= Expletive deleted =

Censored or redacted profanity

The phrase expletive deleted indicates that profanity has been censored from a text by the author or by a subsequent censor, usually appearing in place of the profanity.

==History==
The phrase has been used for this purpose since at least the 1930s, but became more widely used in the United States after the Watergate scandal. Compelled by a subpoena to provide the contents of the White House taping system to the House Judiciary Committee in April 1974, President Richard Nixon ordered transcripts of the tapes to be prepared. After a cursory inspection of the transcripts, Nixon, shocked at viewing several profanity-laced discussions amongst the White House's inner-circle, ordered that every use of profanity be replaced by "[EXPLETIVE DELETED]".

The transcripts were published in The New York Times and elicited shock in much of the country, given Nixon's generally staid public image and the fact that contemporary media coverage of politicians did not usually report candidates' profanity use. As Nixon biographer Jonathan Aitken noted, Nixon had a rather broad view on what constituted profanity, and had ordered comparatively minor outbursts like Christ and hell to be replaced as expletives. Seeing the jarring phrase repeatedly within the transcripts seemed to give the public the impression that the words used were far harsher than what actually appeared on the tapes.

The phrase entered the public imagination to the point where protesters outside the White House held up picket signs reading, "IMPEACH THE (EXPLETIVE DELETED)!"

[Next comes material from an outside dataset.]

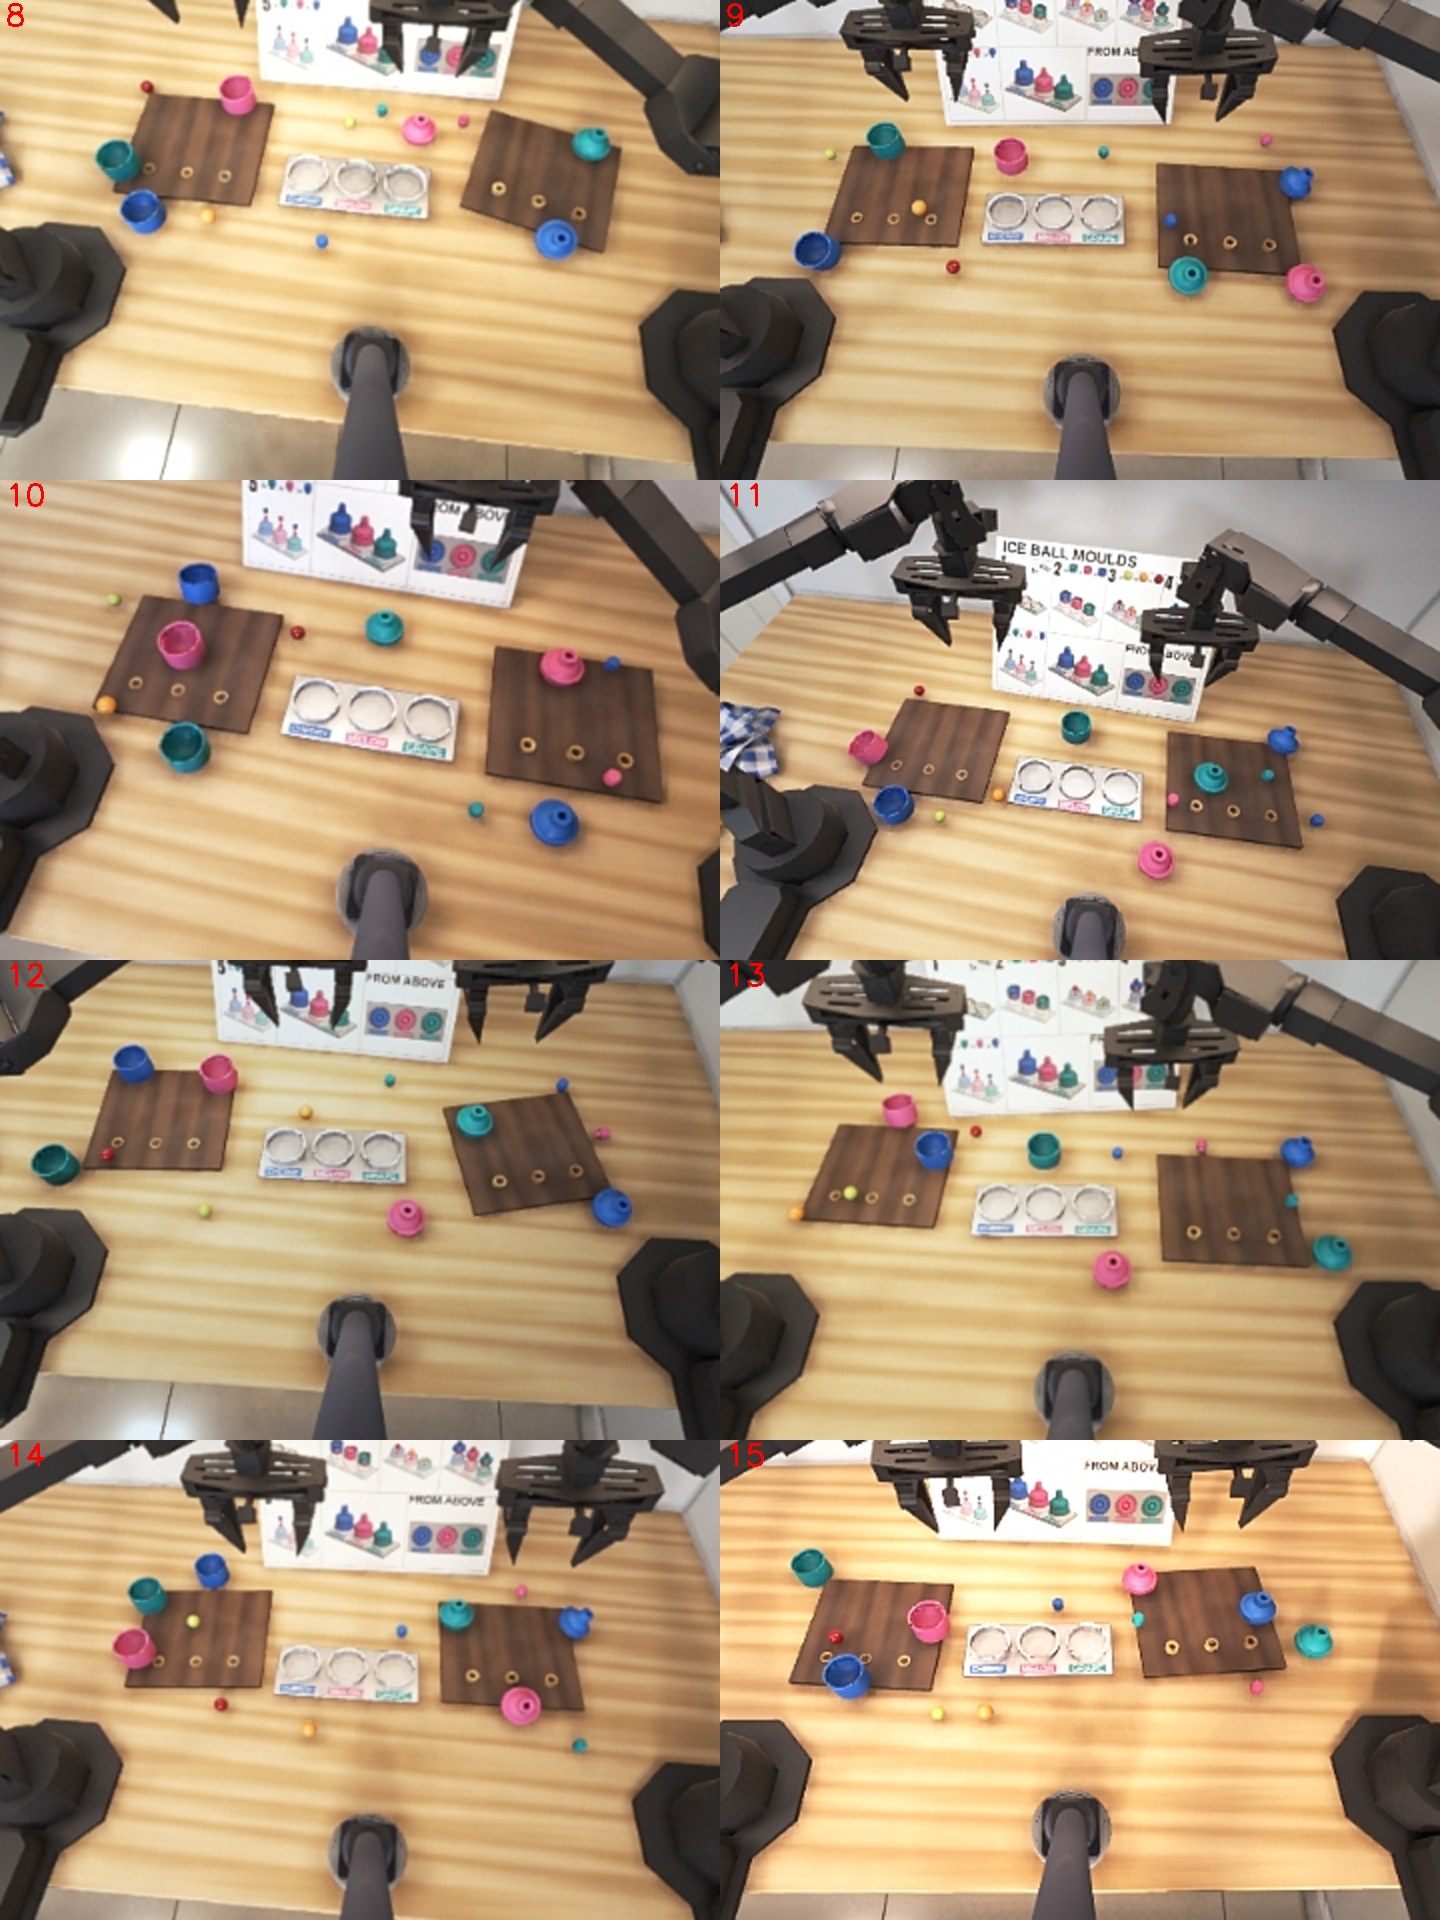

In later years, the phrase became commonplace as an ironic expression which indicates that a profanity has been omitted; this catchphrase has passed into general usage as a convenient linguistic figleaf.

==Technical definition of expletive==
The phrase expletive deleted indicates that profanity has been censored from a text by the author or by a subsequent censor, usually appearing in place of the profanity. The term expletive is commonly used to refer to any bad language (or profanity), used with or without meaning. Expletives in this wide sense may be adjectives, adverbs, nouns, (most commonly), interjections, or (rarely) verbs.

Within linguistics, however, "expletive" is a technical term referring to a word that does not contribute semantically to the meaning of a sentence, such as an expletive attributive or a dummy pronoun. An expletive in this technical sense is not necessarily rude.